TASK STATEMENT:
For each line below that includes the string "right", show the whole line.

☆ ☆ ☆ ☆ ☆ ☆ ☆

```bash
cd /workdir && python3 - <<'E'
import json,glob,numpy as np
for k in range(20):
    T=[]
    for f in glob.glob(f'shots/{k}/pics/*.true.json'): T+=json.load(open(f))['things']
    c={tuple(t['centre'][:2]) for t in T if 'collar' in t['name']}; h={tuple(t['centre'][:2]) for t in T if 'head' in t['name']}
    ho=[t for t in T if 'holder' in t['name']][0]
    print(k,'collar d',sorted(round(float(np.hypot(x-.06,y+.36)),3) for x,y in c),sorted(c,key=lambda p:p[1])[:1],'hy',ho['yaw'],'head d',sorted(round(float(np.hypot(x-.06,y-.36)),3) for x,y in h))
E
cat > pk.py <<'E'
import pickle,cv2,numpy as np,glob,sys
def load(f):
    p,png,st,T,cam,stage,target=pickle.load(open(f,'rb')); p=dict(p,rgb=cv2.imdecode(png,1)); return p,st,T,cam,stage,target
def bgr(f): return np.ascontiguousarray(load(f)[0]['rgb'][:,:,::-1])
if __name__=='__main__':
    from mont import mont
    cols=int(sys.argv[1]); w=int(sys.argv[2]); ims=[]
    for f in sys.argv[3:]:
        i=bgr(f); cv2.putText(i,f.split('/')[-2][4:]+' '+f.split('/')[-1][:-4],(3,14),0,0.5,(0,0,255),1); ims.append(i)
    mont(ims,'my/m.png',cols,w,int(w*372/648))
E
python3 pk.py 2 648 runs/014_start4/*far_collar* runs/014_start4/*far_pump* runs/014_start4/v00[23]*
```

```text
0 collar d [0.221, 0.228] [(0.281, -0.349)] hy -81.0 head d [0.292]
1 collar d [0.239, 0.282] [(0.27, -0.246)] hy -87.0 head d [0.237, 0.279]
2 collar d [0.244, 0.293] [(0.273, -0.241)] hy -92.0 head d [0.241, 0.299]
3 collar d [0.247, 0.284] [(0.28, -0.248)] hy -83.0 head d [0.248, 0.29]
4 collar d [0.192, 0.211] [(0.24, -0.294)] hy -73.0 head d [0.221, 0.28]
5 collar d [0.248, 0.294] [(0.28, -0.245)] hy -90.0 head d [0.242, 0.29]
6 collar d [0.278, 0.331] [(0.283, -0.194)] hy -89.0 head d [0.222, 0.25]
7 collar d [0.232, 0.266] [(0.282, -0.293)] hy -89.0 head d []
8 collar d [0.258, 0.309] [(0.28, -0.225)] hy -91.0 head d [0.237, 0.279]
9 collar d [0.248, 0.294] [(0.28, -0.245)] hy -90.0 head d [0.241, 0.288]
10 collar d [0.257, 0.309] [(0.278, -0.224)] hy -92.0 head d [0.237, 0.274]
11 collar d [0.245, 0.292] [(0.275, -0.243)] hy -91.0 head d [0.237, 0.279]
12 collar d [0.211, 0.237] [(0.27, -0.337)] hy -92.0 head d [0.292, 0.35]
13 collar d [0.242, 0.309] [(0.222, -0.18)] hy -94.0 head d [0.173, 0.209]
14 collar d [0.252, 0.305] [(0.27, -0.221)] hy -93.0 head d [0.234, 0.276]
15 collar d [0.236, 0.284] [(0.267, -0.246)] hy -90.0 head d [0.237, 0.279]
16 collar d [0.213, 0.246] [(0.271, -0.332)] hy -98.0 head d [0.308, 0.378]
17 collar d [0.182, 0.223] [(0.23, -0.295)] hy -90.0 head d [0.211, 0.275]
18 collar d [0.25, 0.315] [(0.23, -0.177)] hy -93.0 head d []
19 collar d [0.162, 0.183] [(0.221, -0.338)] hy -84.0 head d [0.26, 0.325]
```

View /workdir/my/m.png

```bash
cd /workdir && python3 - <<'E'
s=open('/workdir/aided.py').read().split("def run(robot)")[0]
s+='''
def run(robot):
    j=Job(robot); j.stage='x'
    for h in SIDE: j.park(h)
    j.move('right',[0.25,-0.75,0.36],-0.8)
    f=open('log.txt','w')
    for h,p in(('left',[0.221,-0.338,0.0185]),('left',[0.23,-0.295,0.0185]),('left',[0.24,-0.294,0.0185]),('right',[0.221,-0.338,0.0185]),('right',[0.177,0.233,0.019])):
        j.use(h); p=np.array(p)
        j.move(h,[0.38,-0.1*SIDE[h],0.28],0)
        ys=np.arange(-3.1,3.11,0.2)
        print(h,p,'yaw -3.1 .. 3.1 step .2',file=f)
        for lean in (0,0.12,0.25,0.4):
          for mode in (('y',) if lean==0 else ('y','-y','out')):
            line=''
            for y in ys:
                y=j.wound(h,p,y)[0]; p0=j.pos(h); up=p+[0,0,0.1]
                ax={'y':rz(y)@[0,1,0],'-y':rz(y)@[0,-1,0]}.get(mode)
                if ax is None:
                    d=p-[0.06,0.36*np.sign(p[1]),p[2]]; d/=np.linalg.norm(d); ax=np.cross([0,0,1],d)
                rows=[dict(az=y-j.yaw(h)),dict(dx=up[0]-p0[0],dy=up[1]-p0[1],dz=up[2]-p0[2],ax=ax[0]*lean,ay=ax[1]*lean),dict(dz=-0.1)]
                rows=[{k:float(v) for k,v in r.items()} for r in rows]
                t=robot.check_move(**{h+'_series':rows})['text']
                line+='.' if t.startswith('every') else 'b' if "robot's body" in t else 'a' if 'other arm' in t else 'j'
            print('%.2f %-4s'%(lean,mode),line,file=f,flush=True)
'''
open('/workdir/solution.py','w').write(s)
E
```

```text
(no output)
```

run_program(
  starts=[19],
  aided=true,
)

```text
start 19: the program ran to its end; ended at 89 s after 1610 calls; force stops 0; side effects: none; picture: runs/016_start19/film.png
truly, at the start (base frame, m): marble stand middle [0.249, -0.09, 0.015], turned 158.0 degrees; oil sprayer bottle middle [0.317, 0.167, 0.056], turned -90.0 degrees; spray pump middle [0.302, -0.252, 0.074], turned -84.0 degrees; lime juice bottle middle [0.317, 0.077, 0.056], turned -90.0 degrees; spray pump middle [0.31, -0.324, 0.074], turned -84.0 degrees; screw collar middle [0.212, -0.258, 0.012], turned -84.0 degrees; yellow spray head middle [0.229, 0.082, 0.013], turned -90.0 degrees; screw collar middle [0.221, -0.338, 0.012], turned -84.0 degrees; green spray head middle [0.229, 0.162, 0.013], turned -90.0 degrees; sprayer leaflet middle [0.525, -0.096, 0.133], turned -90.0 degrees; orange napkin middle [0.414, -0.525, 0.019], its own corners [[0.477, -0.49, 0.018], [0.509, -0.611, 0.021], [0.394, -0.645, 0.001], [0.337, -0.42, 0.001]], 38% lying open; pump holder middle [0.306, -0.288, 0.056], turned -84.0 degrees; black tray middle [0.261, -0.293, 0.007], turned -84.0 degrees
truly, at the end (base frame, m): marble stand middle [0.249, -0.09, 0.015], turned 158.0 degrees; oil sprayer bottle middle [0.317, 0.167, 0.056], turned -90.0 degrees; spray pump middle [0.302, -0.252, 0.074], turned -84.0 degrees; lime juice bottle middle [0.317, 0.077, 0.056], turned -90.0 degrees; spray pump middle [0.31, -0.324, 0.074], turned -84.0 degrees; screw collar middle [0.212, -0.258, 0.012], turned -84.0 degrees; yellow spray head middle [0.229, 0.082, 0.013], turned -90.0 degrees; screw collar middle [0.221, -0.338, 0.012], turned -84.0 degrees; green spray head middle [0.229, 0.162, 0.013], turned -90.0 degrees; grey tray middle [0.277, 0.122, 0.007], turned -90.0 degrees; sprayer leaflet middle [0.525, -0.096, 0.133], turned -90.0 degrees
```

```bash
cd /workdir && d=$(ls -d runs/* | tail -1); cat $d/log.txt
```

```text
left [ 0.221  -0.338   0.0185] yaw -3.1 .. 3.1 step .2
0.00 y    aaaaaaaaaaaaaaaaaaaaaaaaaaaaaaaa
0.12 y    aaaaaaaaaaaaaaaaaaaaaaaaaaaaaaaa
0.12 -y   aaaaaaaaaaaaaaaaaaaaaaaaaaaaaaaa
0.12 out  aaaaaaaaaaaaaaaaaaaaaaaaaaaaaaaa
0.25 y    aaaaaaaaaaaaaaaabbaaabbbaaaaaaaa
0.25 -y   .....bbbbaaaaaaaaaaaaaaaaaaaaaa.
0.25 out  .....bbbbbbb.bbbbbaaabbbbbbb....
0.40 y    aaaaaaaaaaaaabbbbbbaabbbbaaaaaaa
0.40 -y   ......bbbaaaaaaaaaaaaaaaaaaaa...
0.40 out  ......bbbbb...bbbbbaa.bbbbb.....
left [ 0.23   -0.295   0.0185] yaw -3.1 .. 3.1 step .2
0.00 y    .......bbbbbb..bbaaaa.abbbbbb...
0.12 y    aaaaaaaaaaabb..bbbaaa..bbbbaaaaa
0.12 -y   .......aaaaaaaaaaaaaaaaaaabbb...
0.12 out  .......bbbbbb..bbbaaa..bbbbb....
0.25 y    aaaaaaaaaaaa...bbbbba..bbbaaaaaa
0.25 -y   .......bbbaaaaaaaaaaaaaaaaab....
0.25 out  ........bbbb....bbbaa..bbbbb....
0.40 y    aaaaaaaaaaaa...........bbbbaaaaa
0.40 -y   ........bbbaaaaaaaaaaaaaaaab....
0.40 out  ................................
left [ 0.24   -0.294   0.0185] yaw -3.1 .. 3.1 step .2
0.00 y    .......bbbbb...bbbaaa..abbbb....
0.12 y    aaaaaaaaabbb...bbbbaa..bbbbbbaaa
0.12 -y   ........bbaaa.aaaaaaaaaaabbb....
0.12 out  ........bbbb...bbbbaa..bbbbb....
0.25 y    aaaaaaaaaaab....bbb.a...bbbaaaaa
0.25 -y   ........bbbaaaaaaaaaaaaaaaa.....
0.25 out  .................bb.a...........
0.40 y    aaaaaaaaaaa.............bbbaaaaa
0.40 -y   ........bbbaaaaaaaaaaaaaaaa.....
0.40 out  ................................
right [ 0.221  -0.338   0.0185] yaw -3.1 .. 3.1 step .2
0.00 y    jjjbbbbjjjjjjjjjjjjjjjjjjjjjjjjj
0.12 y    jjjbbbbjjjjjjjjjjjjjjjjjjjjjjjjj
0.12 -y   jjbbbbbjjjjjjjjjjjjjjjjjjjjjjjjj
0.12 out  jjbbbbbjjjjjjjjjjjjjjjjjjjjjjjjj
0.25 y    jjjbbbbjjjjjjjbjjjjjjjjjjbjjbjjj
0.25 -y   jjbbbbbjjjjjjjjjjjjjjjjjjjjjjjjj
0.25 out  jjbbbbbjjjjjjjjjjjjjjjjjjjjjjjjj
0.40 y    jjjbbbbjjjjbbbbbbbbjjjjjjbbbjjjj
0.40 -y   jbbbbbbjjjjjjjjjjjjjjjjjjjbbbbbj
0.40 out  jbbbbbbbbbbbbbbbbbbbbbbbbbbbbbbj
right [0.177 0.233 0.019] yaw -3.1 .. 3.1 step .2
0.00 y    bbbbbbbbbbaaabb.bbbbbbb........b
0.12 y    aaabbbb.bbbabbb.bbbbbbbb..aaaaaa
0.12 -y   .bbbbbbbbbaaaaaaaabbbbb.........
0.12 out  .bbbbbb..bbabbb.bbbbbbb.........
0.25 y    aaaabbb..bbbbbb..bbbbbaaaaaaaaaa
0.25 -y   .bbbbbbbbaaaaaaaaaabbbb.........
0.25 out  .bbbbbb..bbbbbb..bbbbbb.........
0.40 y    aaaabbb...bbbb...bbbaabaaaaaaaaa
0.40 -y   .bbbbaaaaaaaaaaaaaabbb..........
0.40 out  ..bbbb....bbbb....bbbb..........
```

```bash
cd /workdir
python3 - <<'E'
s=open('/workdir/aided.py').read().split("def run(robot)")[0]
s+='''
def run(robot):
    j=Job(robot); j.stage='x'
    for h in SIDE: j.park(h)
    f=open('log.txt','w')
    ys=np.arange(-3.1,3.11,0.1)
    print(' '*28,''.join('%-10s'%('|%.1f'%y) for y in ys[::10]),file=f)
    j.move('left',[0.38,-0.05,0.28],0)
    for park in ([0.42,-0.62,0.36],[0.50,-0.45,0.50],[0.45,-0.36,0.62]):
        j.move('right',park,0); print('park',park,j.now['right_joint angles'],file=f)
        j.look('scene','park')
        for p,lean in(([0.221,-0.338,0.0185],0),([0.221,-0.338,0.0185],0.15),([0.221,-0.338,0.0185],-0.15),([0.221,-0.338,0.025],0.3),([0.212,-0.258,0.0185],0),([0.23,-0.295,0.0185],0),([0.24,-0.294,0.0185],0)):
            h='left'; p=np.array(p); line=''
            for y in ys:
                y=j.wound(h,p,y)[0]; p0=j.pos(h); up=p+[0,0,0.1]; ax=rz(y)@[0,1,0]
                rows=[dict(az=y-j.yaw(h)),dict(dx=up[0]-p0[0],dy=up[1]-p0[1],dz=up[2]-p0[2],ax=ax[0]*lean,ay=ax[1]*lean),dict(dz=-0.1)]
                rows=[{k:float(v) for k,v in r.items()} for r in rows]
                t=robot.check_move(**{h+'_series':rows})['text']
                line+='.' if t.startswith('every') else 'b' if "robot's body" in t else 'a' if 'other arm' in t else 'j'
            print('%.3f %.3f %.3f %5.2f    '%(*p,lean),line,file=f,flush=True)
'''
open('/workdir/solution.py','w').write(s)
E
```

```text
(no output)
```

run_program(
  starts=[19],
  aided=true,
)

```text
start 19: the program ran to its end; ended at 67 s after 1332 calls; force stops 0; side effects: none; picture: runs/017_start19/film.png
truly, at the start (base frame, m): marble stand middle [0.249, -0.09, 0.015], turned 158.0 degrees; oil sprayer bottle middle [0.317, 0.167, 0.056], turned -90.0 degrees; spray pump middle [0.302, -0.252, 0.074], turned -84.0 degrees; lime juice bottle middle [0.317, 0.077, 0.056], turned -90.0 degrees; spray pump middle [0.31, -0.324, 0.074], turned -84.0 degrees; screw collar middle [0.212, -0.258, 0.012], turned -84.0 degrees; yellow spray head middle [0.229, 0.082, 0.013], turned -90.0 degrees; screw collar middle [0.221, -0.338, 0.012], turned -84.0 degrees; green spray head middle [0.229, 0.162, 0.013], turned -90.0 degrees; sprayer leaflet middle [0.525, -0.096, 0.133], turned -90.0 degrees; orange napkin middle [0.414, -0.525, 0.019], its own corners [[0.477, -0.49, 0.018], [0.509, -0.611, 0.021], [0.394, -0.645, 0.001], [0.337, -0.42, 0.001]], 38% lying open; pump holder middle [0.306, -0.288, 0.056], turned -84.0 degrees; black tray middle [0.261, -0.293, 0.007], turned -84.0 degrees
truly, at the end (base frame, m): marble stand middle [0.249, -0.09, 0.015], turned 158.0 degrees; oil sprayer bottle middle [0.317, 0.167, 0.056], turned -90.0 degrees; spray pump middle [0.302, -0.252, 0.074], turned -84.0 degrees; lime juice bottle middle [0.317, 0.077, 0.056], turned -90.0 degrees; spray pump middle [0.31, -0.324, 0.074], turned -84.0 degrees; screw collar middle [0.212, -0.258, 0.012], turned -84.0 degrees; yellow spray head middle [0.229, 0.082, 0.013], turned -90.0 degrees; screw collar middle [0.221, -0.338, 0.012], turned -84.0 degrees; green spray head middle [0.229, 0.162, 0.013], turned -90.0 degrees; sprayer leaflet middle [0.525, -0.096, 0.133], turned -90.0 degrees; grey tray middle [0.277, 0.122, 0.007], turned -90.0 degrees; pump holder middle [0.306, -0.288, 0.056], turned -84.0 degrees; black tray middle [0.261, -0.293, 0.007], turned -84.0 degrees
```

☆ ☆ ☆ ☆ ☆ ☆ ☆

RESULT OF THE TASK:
    j.move('right',[0.25,-0.75,0.36],-0.8)
    for h,p in(('left',[0.221,-0.338,0.0185]),('left',[0.23,-0.295,0.0185]),('left',[0.24,-0.294,0.0185]),('right',[0.221,-0.338,0.0185]),('right',[0.177,0.233,0.019])):
right [ 0.221  -0.338   0.0185] yaw -3.1 .. 3.1 step .2
right [0.177 0.233 0.019] yaw -3.1 .. 3.1 step .2
        j.move('right',park,0); print('park',park,j.now['right_joint angles'],file=f)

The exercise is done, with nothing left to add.